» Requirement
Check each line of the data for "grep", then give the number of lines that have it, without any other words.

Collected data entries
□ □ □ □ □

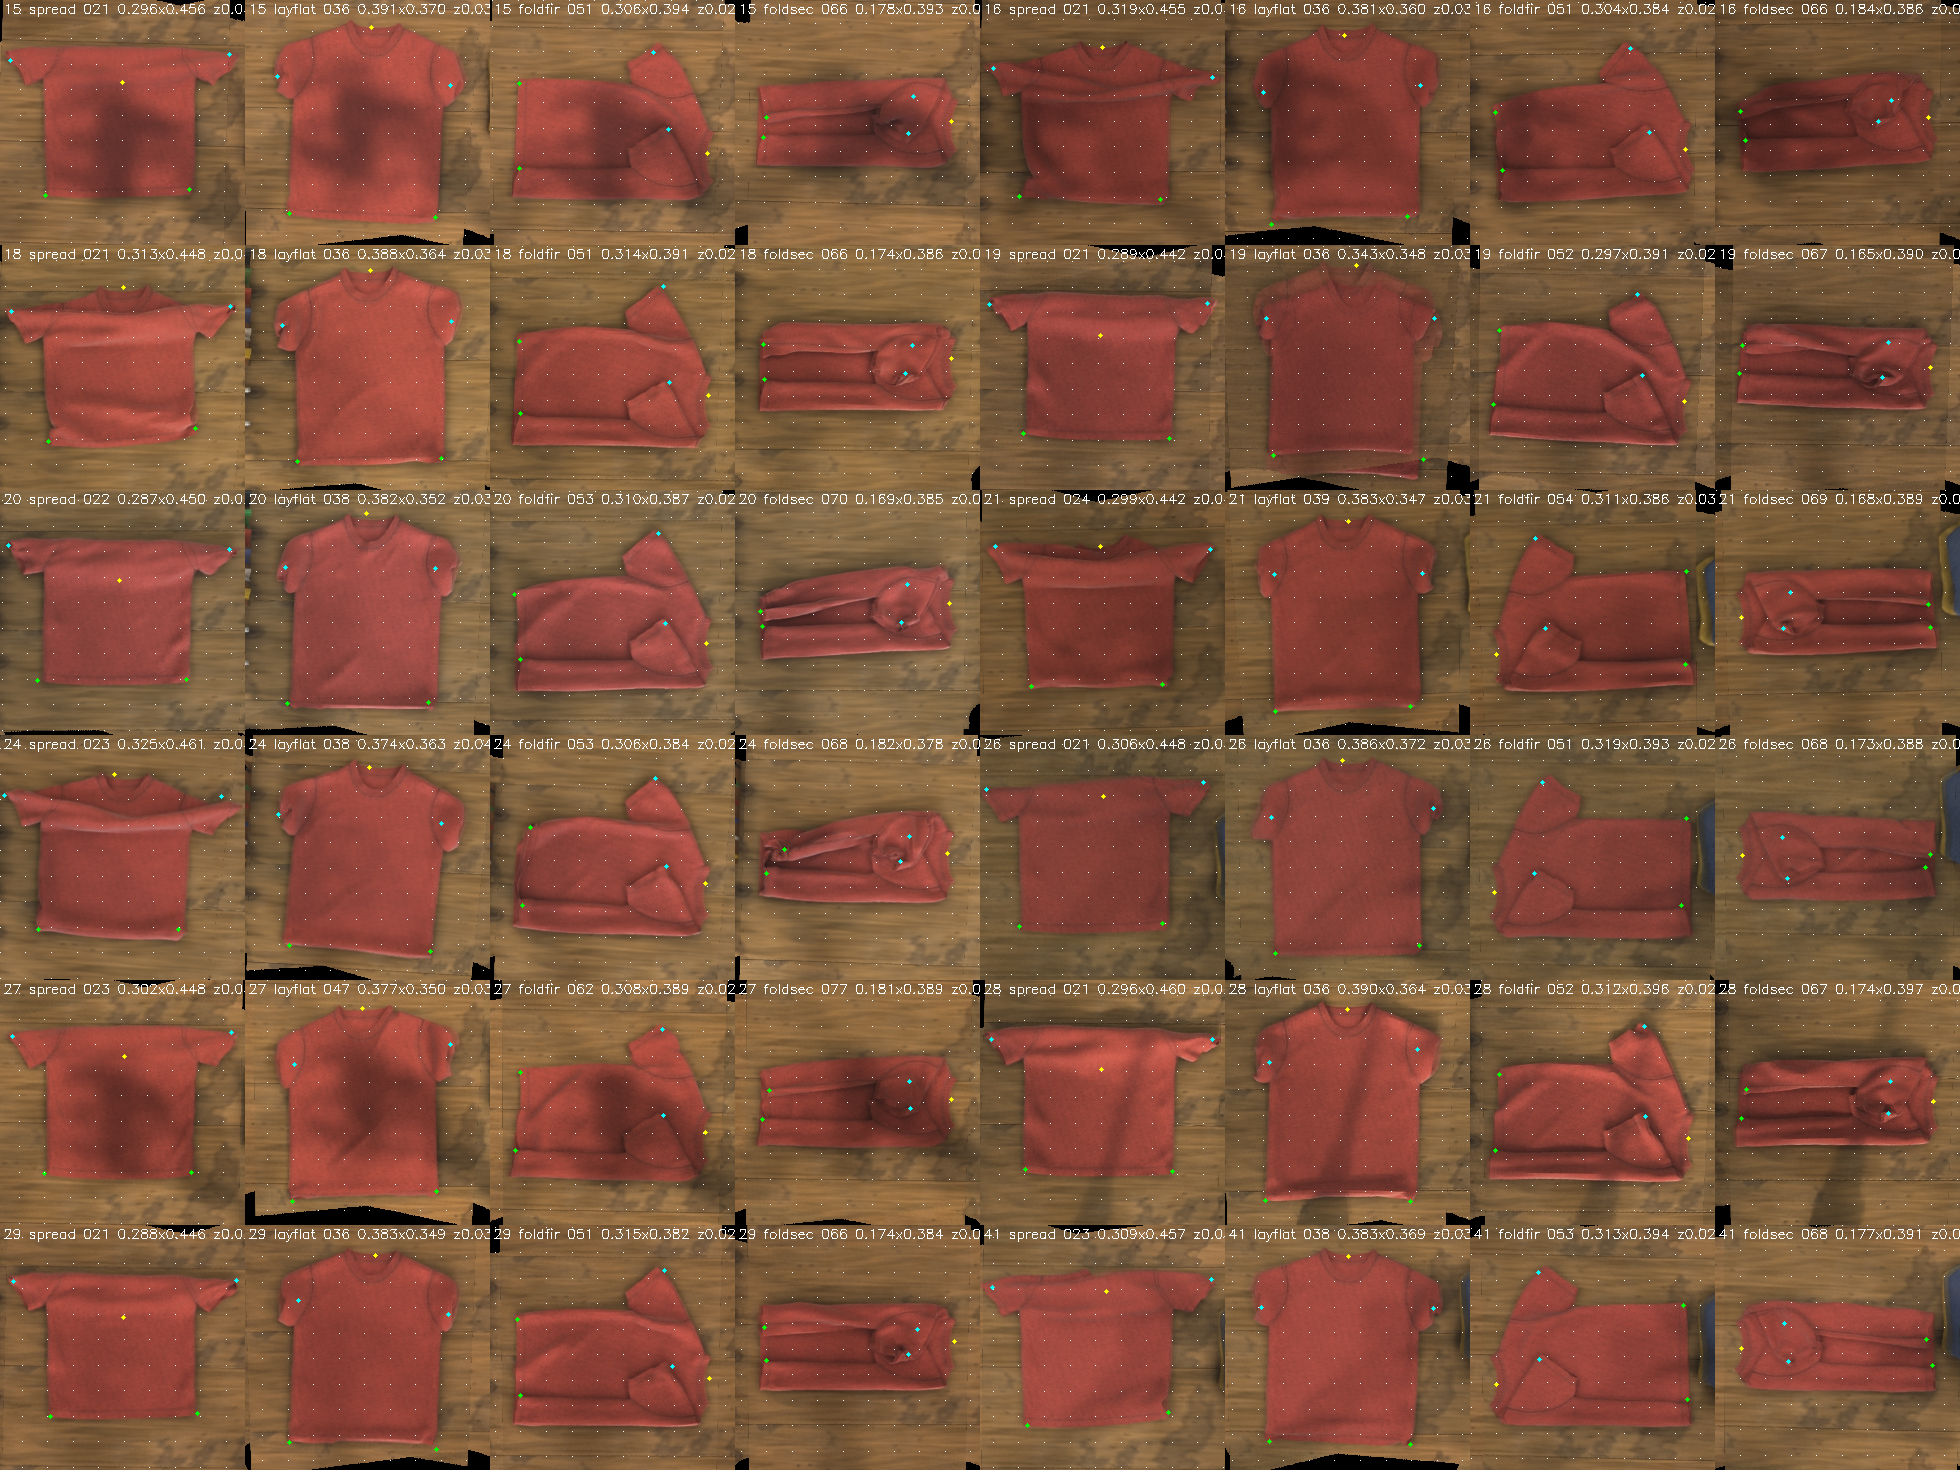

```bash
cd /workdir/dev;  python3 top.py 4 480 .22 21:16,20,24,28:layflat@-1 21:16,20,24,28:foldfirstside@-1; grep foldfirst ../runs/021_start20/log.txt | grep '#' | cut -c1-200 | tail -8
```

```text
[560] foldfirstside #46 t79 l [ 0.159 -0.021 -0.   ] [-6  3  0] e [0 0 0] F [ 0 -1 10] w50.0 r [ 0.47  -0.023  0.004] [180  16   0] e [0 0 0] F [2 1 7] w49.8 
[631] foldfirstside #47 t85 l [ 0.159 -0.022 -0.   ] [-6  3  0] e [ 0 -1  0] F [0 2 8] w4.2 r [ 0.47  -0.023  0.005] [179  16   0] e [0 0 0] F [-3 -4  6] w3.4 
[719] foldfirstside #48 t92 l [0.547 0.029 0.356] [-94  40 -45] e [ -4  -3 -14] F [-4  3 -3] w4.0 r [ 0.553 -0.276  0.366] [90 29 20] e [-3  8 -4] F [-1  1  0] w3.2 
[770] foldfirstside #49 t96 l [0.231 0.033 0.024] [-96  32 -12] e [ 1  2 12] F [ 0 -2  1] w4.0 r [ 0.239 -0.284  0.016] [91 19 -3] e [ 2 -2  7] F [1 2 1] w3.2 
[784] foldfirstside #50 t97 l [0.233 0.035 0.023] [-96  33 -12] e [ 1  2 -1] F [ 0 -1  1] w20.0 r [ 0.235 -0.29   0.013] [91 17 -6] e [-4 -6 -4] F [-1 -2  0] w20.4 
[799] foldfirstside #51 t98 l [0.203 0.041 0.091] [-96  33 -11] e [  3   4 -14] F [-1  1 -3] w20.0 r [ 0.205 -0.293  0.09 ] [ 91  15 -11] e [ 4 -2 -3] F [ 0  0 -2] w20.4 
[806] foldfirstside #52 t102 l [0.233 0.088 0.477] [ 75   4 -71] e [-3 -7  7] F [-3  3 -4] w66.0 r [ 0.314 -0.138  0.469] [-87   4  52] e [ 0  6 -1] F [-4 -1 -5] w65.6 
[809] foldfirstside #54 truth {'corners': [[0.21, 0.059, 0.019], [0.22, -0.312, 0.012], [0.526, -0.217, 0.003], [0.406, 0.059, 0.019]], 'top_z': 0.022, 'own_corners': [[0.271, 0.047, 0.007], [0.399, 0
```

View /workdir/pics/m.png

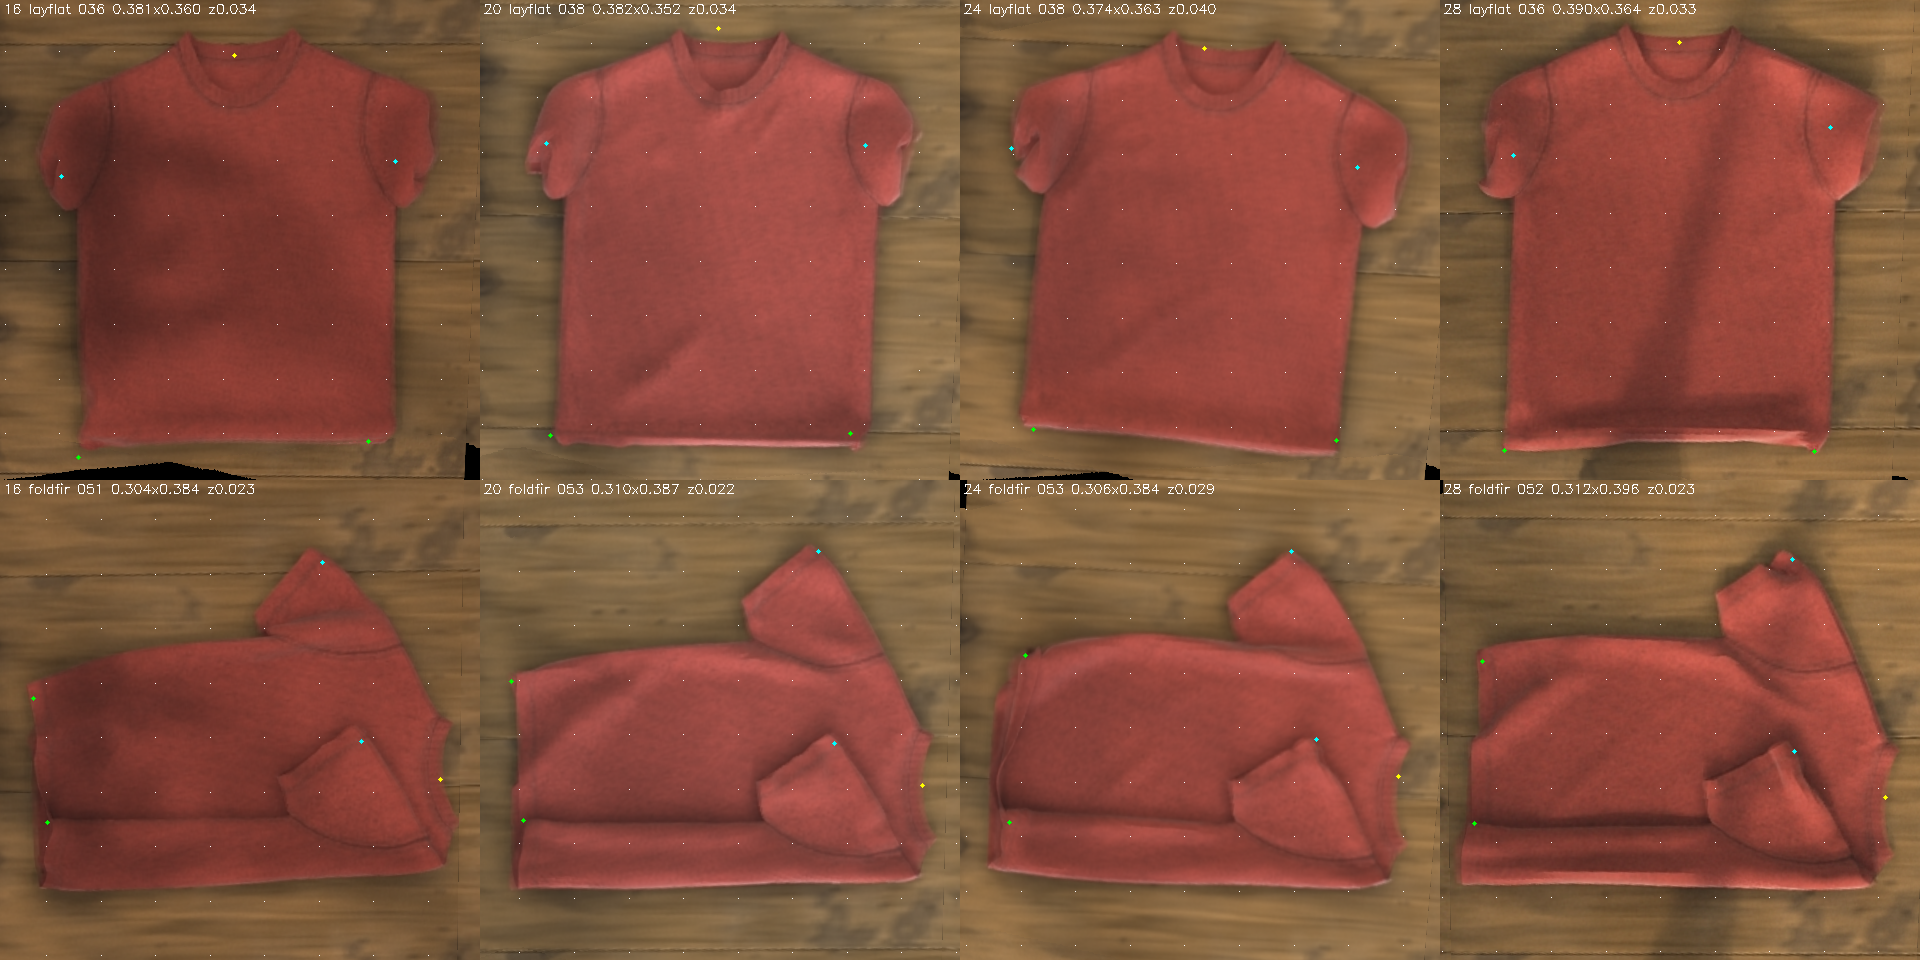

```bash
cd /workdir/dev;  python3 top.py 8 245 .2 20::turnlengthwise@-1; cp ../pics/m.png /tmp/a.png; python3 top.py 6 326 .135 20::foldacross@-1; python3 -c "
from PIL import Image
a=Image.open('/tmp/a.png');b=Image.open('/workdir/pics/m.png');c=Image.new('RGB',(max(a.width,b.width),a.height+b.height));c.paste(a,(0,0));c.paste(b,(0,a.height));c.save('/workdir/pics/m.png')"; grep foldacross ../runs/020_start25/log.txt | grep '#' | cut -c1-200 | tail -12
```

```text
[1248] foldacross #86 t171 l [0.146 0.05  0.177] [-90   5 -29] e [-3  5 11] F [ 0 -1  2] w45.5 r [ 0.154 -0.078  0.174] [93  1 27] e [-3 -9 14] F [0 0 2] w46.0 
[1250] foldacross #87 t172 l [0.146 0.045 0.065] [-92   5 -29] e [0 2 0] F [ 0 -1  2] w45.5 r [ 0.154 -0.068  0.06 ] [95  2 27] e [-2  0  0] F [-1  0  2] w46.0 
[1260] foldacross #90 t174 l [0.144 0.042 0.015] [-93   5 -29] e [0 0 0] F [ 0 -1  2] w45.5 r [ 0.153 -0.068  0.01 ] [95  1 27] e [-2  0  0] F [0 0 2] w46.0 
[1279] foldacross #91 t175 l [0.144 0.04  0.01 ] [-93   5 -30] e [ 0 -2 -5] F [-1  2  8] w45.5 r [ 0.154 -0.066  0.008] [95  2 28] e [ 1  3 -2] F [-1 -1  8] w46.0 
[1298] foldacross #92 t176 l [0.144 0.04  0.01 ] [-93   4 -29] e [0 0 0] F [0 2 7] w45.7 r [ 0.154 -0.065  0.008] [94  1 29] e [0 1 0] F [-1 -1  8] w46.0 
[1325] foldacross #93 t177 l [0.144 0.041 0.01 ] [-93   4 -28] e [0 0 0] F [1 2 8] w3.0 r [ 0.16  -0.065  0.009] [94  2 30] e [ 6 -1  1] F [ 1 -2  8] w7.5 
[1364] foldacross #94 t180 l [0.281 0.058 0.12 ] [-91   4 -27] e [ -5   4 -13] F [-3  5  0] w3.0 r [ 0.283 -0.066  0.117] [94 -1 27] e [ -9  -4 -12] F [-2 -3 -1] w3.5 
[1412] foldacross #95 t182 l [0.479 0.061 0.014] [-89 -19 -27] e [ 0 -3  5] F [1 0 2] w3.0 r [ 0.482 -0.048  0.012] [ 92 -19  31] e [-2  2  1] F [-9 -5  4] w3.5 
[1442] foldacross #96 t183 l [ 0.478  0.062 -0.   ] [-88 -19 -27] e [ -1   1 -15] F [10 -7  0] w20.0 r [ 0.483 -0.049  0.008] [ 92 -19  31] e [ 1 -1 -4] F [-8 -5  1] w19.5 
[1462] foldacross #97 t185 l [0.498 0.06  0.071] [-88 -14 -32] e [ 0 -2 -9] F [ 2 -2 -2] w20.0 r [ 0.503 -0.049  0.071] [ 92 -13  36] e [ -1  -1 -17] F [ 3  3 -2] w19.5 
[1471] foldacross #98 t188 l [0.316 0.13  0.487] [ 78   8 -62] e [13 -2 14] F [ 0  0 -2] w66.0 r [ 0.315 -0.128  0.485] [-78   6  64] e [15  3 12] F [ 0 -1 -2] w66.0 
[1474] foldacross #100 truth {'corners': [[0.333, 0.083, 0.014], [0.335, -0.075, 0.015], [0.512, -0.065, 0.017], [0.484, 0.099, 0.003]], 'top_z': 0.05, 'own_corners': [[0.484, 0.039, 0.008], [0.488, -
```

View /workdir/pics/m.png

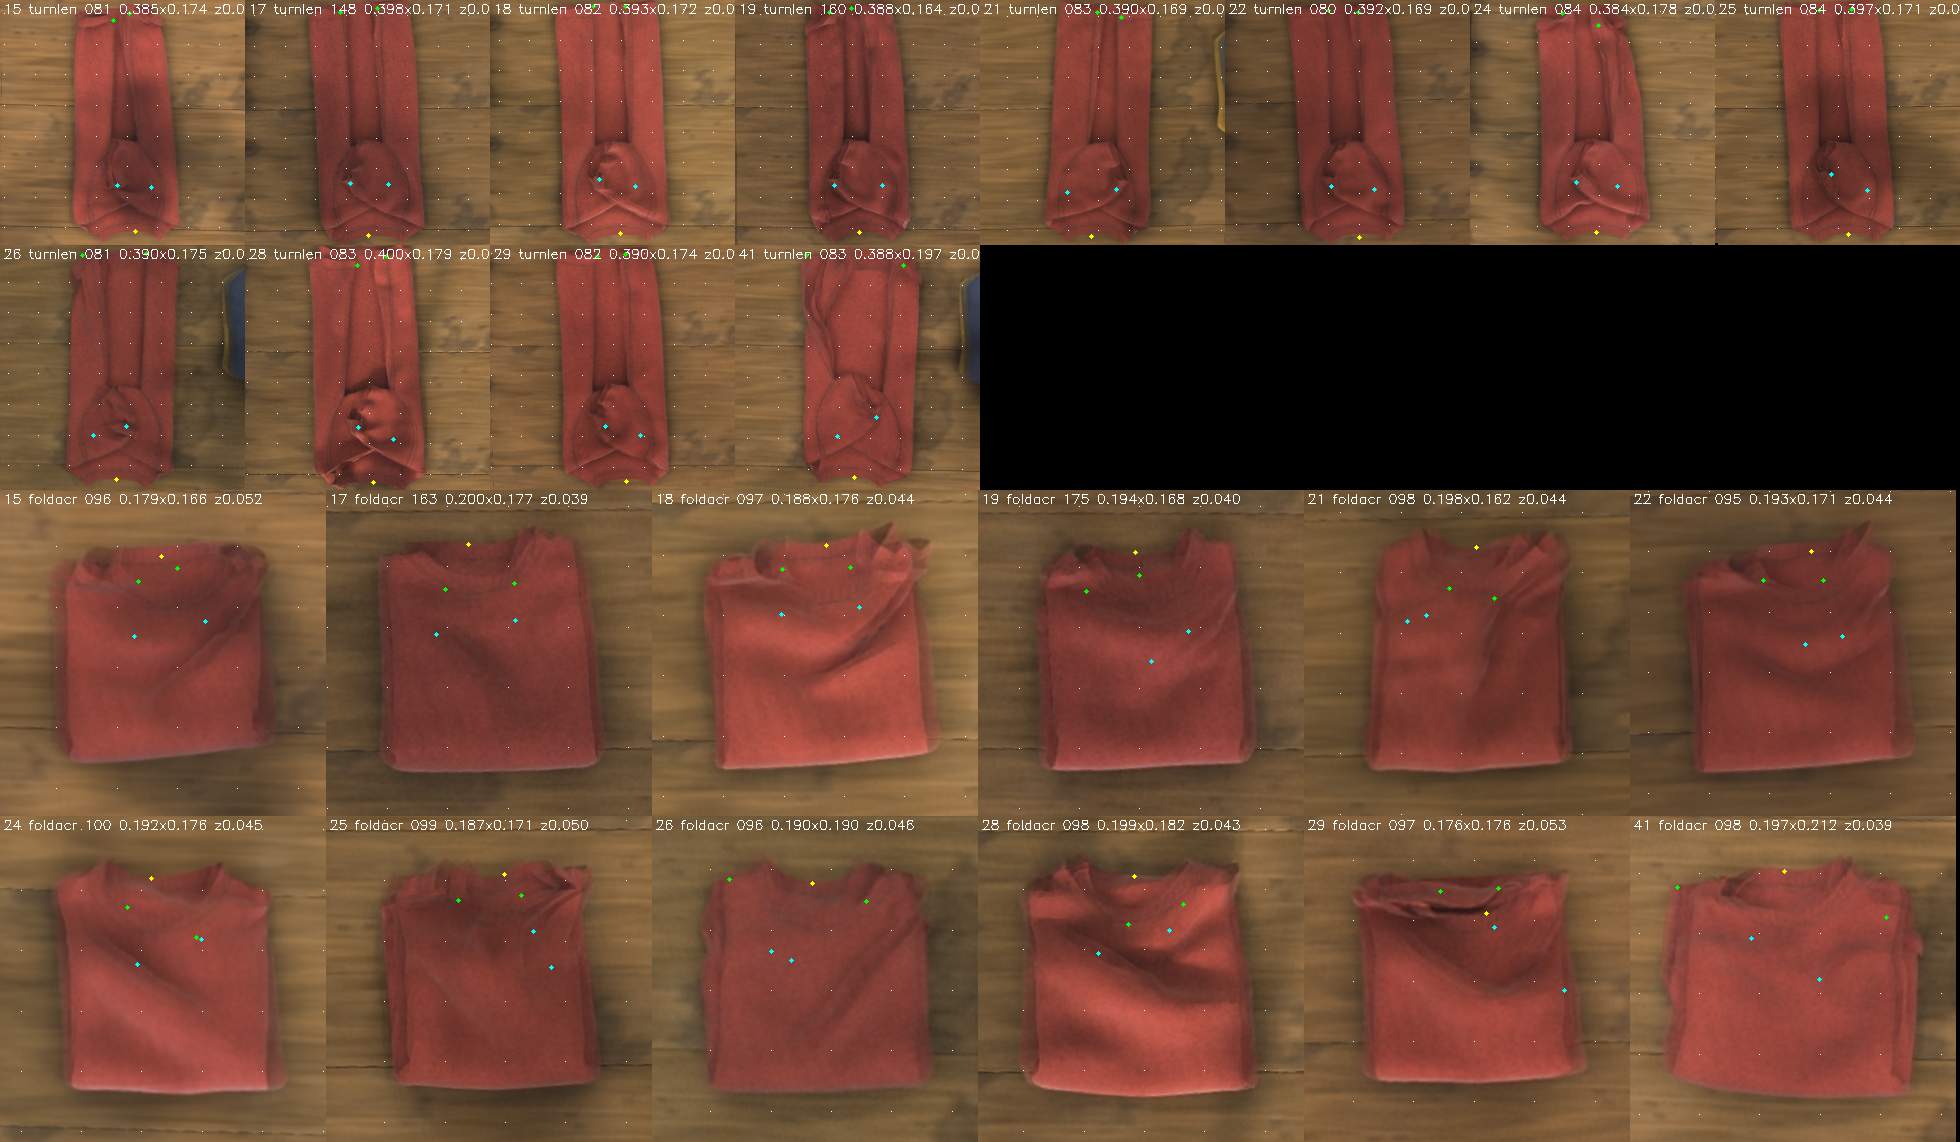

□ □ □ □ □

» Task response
2